この抽象的な思考力が社会の中で共有されてはじめて、埋葬という行為やそこから発展したお墓という構造物も生まれたはずです。
そういう点から注目されるのが、フランス南西部のラ・シャペローサン遺跡で発掘されたネアンデルタール人の骨です。
この遺跡は約5万年前のもので、最初の発掘は100年以上前に行われました。
ネアンデルタール人は、約40万年前に出現し、約4万年前に絶滅したとみられている、私たち人類(ホモ・サピエンス・サピエンス)と同じヒト属の一種です。ネアンデルタール人はホモ・サピエンス・サピエンスの祖先と考えられていたこともありますが、いまは別系統のヒト属であることが分かっています。

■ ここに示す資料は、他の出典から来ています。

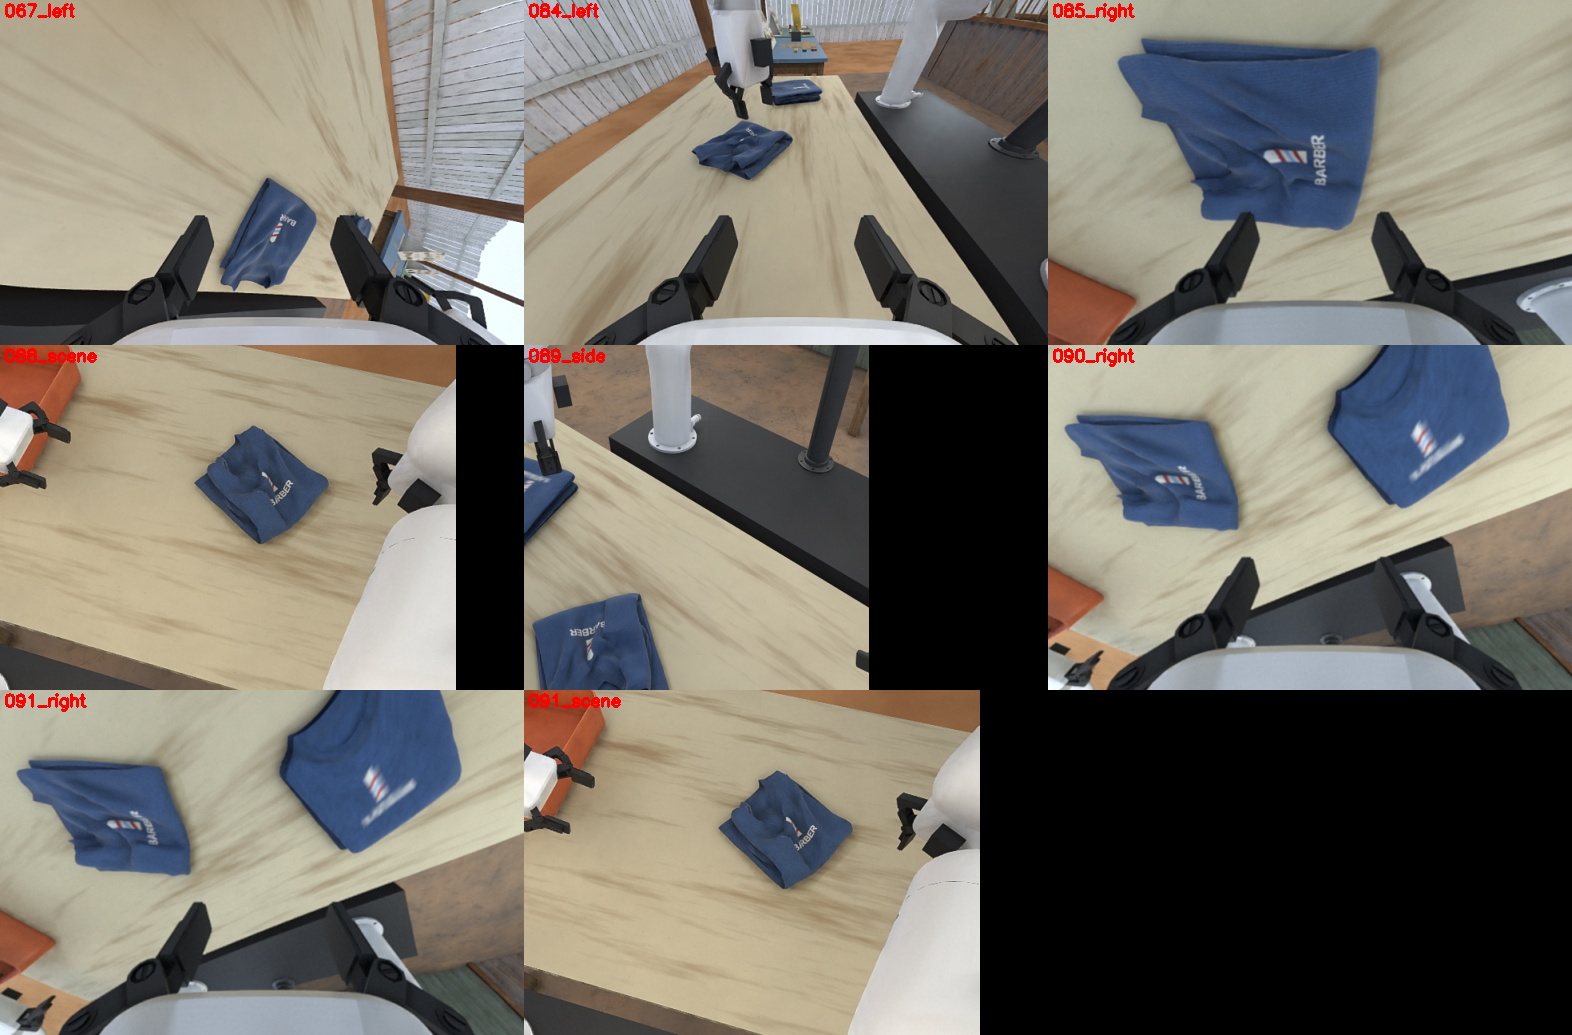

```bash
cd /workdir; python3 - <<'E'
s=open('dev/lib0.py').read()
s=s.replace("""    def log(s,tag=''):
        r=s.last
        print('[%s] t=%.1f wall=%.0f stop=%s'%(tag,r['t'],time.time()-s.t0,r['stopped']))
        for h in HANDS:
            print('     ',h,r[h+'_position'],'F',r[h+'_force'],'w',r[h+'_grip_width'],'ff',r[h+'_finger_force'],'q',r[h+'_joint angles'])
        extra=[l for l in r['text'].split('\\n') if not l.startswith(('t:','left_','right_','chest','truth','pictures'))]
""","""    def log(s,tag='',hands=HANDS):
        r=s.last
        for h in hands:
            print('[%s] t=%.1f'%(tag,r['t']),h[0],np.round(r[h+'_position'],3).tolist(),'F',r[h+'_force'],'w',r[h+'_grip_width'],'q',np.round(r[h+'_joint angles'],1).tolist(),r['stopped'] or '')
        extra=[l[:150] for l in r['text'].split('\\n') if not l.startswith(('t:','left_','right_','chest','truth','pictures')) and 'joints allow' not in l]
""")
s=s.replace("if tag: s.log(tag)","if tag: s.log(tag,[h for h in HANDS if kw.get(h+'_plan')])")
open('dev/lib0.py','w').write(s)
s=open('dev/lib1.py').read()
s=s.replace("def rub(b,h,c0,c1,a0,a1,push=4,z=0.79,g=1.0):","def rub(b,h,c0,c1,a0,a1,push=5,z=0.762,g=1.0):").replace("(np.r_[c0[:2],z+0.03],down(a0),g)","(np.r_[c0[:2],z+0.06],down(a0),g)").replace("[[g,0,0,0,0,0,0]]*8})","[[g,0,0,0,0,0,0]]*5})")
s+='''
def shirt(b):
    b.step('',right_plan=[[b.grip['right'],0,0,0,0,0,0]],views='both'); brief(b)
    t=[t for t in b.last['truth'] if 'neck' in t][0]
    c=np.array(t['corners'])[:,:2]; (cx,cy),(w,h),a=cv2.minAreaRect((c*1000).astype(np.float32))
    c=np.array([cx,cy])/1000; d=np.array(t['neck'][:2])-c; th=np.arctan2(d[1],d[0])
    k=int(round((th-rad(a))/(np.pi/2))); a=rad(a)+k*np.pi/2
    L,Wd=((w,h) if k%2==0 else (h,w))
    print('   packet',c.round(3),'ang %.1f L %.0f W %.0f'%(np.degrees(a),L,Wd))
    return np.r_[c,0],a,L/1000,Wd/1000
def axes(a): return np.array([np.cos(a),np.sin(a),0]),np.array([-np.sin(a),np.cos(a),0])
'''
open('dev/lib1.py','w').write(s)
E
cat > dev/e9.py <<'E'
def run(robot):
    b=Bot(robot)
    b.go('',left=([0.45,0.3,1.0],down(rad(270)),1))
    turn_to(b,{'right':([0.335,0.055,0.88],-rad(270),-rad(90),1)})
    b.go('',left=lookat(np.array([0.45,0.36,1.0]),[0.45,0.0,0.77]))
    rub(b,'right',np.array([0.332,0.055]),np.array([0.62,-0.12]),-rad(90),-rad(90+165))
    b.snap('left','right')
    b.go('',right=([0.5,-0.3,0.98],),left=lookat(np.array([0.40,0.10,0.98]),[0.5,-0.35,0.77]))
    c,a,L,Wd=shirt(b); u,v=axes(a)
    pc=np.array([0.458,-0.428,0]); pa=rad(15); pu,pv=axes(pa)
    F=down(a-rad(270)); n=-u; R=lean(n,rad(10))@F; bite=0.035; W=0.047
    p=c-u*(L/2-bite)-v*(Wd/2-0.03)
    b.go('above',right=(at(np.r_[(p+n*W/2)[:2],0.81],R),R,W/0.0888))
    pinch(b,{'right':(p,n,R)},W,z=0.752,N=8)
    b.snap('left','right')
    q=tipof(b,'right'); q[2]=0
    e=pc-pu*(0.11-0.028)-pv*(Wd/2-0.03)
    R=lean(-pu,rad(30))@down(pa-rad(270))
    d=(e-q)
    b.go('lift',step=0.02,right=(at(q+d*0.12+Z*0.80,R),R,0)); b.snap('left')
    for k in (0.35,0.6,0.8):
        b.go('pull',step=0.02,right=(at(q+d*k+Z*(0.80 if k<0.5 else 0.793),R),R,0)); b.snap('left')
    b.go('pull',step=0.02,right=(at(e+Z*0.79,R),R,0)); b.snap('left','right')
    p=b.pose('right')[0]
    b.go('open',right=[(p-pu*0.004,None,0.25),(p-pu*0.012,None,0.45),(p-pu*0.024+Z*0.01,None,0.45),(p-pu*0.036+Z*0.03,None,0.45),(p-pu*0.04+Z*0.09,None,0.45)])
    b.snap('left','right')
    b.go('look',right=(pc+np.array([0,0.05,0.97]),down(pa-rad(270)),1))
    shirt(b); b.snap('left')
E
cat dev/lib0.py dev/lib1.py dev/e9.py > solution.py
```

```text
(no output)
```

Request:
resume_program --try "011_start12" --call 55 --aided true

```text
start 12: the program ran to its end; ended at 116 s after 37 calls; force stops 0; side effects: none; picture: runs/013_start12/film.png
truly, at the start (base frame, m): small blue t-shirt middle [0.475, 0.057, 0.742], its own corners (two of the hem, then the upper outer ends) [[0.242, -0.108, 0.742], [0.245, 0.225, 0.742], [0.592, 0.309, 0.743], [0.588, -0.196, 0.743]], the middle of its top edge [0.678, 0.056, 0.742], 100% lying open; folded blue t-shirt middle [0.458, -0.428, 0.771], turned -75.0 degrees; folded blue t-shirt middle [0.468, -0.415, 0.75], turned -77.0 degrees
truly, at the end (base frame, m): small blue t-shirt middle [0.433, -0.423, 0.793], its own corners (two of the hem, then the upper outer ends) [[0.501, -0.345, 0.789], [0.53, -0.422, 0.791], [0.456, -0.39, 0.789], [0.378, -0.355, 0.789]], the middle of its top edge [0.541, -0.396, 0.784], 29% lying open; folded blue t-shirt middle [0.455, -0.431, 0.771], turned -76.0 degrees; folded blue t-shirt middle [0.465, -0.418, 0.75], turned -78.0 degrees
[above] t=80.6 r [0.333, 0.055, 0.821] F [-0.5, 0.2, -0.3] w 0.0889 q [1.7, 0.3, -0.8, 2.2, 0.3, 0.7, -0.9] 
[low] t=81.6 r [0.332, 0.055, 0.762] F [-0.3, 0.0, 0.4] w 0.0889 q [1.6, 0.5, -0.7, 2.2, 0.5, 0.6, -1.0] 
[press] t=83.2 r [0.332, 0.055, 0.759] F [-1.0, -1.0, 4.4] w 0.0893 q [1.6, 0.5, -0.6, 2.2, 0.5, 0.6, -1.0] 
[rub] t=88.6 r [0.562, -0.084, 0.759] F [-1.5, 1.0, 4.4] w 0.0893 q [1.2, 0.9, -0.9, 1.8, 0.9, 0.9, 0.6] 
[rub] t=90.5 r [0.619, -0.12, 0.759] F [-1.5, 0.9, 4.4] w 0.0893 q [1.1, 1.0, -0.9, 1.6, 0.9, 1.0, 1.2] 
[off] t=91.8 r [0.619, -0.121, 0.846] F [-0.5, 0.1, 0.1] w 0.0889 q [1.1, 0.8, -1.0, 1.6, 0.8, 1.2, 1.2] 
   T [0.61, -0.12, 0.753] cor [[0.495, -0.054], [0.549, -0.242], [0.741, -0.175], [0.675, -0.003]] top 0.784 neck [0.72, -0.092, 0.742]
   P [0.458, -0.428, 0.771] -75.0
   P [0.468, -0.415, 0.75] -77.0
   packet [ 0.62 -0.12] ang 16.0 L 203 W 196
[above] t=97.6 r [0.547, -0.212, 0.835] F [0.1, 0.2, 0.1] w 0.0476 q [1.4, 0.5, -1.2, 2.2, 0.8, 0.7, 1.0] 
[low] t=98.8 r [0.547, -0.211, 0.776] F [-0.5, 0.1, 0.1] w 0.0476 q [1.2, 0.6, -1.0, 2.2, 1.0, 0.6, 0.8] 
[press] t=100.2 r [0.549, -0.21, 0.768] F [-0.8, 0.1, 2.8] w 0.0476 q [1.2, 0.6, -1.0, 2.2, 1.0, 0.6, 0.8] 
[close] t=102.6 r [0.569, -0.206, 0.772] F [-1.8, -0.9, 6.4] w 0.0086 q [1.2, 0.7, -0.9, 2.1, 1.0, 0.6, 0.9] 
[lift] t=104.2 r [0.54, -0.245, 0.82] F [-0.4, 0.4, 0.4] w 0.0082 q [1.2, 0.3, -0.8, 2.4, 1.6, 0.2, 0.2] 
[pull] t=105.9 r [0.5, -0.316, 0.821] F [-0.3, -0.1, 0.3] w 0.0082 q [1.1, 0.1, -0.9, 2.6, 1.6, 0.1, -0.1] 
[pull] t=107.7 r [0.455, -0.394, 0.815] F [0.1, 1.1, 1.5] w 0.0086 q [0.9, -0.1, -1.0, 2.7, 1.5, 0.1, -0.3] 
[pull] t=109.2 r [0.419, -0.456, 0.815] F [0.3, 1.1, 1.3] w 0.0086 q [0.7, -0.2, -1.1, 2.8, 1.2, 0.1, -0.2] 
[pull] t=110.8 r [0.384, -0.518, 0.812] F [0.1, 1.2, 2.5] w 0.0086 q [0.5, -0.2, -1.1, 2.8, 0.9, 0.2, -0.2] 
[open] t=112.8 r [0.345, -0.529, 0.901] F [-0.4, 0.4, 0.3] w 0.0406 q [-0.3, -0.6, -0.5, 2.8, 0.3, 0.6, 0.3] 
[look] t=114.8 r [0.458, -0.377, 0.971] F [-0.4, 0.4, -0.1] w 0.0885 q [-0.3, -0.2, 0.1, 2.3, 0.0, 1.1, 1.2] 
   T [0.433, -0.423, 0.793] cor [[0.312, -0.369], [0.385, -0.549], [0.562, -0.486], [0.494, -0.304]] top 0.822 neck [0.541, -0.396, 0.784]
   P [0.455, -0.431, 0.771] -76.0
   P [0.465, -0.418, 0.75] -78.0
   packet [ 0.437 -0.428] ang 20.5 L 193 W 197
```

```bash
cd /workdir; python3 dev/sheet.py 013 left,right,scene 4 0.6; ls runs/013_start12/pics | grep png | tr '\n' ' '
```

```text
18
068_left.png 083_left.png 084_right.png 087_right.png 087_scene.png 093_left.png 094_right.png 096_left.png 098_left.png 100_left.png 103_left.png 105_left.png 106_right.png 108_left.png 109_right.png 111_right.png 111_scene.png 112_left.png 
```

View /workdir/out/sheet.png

ラ・シャペローサン遺跡については、1999年から10年以上かけて再調査が行われ、研究報告によると、人骨が発見された窪地は、少なくとも部分的には墓にするために手が加えられていたことが分かったといいます。
また、同じ洞窟で見つかったトナカイやバイソンの骨と違い、ネアンデルタール人の骨には傷がほとんどなく、風化で摩耗した徴候や、動物に荒らされた様子も見られませんでした。
ネアンデルタール人たちは亡くなった人のために、細心の注意を払って墓穴を掘り、遺体が動物たちに食べられないようにするなど、入念な埋葬の習慣が存在したことが確かめられたというのです。
ネアンデルタール人はまた、自分の身体に顔料を塗って飾り、鳥の羽や貝殻で作った装身具を身に付けていたことが分かっています。
色を認識して顔に塗ったり装身具を作って身に付けたりすることも、ある種の抽象的な思考力がないとできないことであり、死者を埋葬する習慣と符合します。
少なくとも5万年ほど前には、私たちホモ・サピエンス・サピエンスにとってヒト属の先輩であるネアンデルタール人が死者を葬っていたということは、ひとつの起源であることは確かなようです。